Por CELUY ROBERTA HUNDZINSKI DAMÁSIO
Doutoranda no Institut Catholique de Paris e Université Marne-la-Vallée

 

O “Outro” no mercado de trabalho francês

 

Hoje, na França, apesar de inúmeros discursos sobre a igualdade e de manifestações e criação de associações em defesa da discriminação, ainda nos deparamos com essa “diferenciação” social quando fala-se de trabalho. Negros, árabes e judeus têm muito maior dificuldade para encontrar empregos e quando encontram, normalmente, ganham menos do que os “legítimos europeus”.

Quanto às mulheres, segundo um estudo feito pela ANPE – Association Nationale pour l’Emploi (Associação Nacional para Emprego – equivalente ao SINE no Brasil), na Região de “Ile-de-France” (onde está situada Paris), excepcionalmente, elas são menos atingidas pelo desemprego (298.000 mulheres contra 320.000 homens).

Na área do comércio – criadoras e diretoras de empresas, segundo um estudo recente do tribunal de comércio de Paris, o “segundo sexo” ocupa 30% dos cargos, saem em menor número das escolas superiores, porém, mais apreciadas que o “sexo forte”.

Existem leis de igualdade que raramente são aplicadas, é preciso que sejam colocadas em obra e em pleno vigor, para permitir à economia de beneficiar de todas as forças vivas, sem distinção de gênero e raça.

Segundo Simone de Beauvoir “‘O eterno feminino’ é o homólogo da ‘alma negra’ e do ‘caráter judeu’.”[i]. Poderíamos dizer que há uma identificação entre os “discriminados” incluindo árabes e todas as “outras” raças que fazem o papel de “Outro” por imensa dificuldade de fazerem-se “Sujeito”. Há, portanto, certa divergência entre uns e outros.

O judeu, para o anti-semita, é mais considerado como inimigo que como inferior e não se reconhece nenhum lugar como seu, sendo assim, deseja-se, preferencialmente, vencê-lo, abatê-lo, anulá-lo; suas divergências têm mais afinidades com as dos árabes que com as das mulheres e dos negros, entretanto, os árabes são tidos como mais violentos.

Por sua vez, as mulheres e os negros têm suas reivindicações mais afins. Ambos querem emancipar-se de alguém, pois ocupam, de certa forma, o lugar de escravos, ainda que aparentemente sejam livres. Os brancos e os homens não almejam exterminá-los mas coloca-los em seu “devido lugar”. Ou seja: “o negro para o trabalho pesado, a mulher para o trabalho doméstico e a procriação”.

Observa-se que em termos de gênero, a França obteve maiores conquistas do que no Brasil. Já não podemos dizer o mesmo quanto à raça, apesar de que deve ser considerado o maior percentual de estrangeiros em grandes cidades francesas do que em solo brasileiro.

Ainda assim, apesar da condição estar evoluindo, essas pessoas continuam a ser tratadas como deficientes. Julga-se ao primeiro olhar, despreza-se ao primeiro contato, escolhe-se instigado pelos preconceitos e pela aparência, deixando-se de lado a competência.

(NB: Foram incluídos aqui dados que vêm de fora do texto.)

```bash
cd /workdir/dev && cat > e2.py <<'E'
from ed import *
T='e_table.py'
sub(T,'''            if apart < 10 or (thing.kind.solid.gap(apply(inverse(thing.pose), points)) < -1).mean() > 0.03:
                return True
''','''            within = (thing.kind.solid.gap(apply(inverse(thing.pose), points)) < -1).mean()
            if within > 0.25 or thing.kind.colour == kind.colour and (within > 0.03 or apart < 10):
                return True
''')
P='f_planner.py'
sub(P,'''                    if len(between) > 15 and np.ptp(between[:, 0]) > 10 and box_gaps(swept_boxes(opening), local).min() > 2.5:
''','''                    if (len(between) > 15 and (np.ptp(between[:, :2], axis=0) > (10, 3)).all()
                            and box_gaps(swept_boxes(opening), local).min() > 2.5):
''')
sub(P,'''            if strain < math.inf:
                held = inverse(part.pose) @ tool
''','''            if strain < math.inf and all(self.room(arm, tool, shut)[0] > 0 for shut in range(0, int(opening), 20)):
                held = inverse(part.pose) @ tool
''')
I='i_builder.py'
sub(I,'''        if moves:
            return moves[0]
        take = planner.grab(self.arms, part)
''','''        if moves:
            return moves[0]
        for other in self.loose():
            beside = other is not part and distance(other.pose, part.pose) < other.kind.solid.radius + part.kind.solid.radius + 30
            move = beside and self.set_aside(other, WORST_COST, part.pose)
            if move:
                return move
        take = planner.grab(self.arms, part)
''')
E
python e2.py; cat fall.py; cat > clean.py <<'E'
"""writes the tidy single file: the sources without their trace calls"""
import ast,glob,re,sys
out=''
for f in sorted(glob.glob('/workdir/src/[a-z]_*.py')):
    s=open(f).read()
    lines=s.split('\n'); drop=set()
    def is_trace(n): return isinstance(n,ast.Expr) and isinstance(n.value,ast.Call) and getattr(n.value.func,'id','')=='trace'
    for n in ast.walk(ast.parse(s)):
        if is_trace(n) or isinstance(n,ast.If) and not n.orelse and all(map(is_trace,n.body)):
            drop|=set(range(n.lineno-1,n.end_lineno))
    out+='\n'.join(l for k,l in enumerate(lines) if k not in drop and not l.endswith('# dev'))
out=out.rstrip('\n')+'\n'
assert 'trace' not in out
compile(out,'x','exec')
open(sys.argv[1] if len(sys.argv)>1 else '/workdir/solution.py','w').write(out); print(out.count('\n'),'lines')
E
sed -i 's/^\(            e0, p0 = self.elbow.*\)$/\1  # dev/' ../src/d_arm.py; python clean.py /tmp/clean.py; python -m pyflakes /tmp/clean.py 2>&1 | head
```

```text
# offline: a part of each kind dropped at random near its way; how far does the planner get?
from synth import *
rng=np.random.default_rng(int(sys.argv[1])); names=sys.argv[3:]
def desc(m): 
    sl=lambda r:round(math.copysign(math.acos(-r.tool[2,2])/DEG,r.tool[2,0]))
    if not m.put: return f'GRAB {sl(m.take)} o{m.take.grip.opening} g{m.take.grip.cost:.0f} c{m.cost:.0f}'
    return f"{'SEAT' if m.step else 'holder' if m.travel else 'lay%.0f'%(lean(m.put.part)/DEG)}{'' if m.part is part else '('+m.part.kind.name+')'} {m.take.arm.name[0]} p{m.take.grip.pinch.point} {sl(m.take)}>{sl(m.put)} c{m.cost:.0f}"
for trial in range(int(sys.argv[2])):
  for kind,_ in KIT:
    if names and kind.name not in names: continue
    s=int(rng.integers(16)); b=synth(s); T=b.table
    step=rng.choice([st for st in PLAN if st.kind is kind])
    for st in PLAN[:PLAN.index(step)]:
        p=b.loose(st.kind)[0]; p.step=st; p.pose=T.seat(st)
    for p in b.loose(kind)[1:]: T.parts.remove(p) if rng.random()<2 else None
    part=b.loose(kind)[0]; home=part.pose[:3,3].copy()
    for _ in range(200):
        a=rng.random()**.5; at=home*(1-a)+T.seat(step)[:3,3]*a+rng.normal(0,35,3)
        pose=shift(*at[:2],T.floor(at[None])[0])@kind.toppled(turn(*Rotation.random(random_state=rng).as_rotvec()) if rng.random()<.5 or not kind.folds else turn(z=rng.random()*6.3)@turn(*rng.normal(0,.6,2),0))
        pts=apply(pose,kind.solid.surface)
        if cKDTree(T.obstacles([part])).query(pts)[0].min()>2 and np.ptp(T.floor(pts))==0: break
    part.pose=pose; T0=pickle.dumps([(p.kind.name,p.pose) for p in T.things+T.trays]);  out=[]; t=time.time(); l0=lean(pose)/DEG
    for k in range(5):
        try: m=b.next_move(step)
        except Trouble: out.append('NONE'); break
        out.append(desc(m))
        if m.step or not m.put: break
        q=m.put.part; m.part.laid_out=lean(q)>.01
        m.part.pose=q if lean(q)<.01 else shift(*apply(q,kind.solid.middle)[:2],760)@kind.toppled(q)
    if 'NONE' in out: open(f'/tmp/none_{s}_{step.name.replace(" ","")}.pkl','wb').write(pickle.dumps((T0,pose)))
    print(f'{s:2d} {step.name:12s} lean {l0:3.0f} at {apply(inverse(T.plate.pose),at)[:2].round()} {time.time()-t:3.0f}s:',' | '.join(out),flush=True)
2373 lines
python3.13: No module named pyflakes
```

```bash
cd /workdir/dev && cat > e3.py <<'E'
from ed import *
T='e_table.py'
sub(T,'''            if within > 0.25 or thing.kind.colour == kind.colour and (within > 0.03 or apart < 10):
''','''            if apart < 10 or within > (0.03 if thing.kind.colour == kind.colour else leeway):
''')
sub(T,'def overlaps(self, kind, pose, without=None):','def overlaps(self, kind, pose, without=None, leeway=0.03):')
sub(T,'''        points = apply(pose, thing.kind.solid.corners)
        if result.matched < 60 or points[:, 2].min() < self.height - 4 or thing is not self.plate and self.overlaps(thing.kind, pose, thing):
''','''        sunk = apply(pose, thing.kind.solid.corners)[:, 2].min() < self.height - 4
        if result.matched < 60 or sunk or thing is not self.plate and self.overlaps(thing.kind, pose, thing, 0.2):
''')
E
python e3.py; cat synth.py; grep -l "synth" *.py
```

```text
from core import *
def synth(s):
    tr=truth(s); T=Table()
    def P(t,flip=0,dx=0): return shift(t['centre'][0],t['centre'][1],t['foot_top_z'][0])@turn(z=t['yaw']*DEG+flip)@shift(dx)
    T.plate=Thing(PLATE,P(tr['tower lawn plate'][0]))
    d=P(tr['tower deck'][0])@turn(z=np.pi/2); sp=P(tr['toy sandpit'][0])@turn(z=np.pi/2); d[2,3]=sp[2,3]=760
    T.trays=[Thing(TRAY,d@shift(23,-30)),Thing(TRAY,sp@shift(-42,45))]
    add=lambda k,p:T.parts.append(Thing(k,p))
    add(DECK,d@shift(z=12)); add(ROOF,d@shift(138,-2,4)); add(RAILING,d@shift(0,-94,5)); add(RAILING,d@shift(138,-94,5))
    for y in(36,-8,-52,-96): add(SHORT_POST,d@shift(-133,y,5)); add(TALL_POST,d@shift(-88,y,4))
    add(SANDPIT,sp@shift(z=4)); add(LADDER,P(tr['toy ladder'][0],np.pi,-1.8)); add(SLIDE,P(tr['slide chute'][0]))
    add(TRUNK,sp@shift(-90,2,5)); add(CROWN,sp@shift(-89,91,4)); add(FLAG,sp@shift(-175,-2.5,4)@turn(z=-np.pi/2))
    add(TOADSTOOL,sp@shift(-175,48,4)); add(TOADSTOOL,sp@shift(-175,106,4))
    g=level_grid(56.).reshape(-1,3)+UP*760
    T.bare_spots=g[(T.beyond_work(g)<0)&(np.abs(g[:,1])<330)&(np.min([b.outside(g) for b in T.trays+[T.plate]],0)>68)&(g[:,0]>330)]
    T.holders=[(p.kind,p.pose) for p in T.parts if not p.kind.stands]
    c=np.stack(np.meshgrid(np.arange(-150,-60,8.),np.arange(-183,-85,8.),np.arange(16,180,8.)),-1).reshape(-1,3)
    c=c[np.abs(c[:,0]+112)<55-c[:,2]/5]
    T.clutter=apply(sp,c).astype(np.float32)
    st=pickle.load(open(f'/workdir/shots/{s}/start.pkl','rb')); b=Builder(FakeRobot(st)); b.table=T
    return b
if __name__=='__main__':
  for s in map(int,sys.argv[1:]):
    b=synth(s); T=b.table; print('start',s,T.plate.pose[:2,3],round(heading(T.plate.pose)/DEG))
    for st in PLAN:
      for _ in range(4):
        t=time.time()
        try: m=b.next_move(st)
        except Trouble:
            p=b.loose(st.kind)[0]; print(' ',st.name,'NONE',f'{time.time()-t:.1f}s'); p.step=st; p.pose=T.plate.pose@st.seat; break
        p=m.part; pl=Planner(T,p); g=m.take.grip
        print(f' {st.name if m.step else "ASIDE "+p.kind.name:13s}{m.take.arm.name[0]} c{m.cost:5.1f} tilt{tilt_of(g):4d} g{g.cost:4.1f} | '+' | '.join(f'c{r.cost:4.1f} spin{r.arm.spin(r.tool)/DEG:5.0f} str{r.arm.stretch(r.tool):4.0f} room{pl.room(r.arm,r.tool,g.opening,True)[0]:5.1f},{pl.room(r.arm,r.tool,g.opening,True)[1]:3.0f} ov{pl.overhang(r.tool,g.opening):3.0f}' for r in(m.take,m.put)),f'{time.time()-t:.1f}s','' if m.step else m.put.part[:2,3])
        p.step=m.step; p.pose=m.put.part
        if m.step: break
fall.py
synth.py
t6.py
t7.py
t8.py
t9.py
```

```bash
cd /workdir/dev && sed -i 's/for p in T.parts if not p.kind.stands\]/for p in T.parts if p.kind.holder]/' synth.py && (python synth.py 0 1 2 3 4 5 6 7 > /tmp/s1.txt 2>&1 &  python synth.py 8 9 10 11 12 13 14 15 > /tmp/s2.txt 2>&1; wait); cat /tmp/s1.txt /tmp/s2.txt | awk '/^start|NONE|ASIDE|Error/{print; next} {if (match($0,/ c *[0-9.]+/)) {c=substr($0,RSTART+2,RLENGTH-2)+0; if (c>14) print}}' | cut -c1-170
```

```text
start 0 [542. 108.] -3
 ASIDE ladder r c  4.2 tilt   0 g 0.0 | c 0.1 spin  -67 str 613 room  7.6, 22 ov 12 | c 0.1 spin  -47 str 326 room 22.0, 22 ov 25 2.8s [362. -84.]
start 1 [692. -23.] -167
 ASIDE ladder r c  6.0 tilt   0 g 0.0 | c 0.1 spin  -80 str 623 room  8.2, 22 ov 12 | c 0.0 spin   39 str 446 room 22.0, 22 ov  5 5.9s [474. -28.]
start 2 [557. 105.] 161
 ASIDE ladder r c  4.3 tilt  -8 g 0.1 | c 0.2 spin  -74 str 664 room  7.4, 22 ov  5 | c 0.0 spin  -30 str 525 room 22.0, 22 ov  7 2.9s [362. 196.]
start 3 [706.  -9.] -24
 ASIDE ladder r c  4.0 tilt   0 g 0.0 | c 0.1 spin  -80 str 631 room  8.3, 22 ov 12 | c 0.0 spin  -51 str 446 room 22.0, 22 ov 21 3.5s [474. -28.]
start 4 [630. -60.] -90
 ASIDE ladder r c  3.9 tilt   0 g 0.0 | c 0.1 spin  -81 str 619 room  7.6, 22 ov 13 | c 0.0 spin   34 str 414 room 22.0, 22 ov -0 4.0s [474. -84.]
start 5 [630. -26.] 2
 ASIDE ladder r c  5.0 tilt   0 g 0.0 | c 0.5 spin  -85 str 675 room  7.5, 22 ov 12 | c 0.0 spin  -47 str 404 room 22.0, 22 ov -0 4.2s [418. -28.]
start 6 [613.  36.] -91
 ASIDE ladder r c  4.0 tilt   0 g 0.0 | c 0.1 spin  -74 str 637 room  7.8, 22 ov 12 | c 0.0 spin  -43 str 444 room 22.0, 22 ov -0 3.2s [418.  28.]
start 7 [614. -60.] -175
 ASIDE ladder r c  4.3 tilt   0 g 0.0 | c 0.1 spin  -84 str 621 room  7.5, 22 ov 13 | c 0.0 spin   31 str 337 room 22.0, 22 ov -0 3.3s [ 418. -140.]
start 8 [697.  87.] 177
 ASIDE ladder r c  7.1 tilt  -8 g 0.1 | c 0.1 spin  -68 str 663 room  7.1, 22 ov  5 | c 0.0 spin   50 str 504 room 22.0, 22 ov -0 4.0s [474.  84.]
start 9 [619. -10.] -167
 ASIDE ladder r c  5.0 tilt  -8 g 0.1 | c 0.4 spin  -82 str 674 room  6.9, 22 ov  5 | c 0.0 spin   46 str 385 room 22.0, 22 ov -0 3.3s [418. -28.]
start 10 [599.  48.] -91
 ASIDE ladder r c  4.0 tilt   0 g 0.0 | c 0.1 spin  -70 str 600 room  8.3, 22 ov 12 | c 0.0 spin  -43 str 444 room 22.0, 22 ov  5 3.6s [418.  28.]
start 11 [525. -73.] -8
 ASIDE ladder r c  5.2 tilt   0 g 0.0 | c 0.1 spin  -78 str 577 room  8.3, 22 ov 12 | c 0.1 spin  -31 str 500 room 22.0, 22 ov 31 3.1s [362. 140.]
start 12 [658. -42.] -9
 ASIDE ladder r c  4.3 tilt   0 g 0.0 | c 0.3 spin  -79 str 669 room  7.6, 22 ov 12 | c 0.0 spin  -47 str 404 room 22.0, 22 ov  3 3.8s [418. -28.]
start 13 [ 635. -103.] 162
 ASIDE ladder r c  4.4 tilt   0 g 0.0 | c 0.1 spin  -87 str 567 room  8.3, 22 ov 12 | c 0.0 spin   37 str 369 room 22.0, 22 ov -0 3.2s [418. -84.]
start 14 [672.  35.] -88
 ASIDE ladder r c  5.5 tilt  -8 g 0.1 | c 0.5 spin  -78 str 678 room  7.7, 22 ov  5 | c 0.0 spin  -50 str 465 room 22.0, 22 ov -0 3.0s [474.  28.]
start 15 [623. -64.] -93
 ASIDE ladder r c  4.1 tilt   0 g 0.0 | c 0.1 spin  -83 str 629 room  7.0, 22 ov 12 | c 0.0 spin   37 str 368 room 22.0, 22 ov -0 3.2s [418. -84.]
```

As teorias são razoáveis, as intenções são boas. Faltam meios concretos para que se chegue à igualdade, faltam condições aliadas às vontades das classes reivindicadoras. Falta uma tomada de consciência geral de que uma sociedade mais igualitária pode ser bem mais produtiva e capacitar melhores condições de vida.

Deve-se acabar com a hierarquia gerada pela característica das sociedades humanas que utilizam categorias binárias dualistas herdadas, provavelmente, de nossos ancestrais Homo sapiens, que foram obrigados a dar sentido ao que eles viam: corpos, estações, animais, alto/baixo, seco/molhado, ativo/passivo, valorizando mais ou menos cada coisa.

Essa hierarquia foi inculcada na humanidade ocasionando a vontade de estar no topo. O sentimento de ameaça diante da “maioria oprimida” impede melhores investimentos sociais. É preciso extinguir esse temor de destituição do poder, da virilidade, das diferenças [ii], e que esse combate legítimo, travado pelos “desiguais” possa conduzir à uma conscientização das vantagens que existe quando fala-se de igual para igual.

 

 

[i] BEAUVOIR, Simone. Le deuxième sexe I – les faits et les mythes. Gallimard, Paris, 1976, p. 24. Tradução nossa.

[ii] O termo “diferença” (bem como “desiguais”) é utilizado em oposição à “idênticos” em todos os sentidos (cor, raça, gênero, …).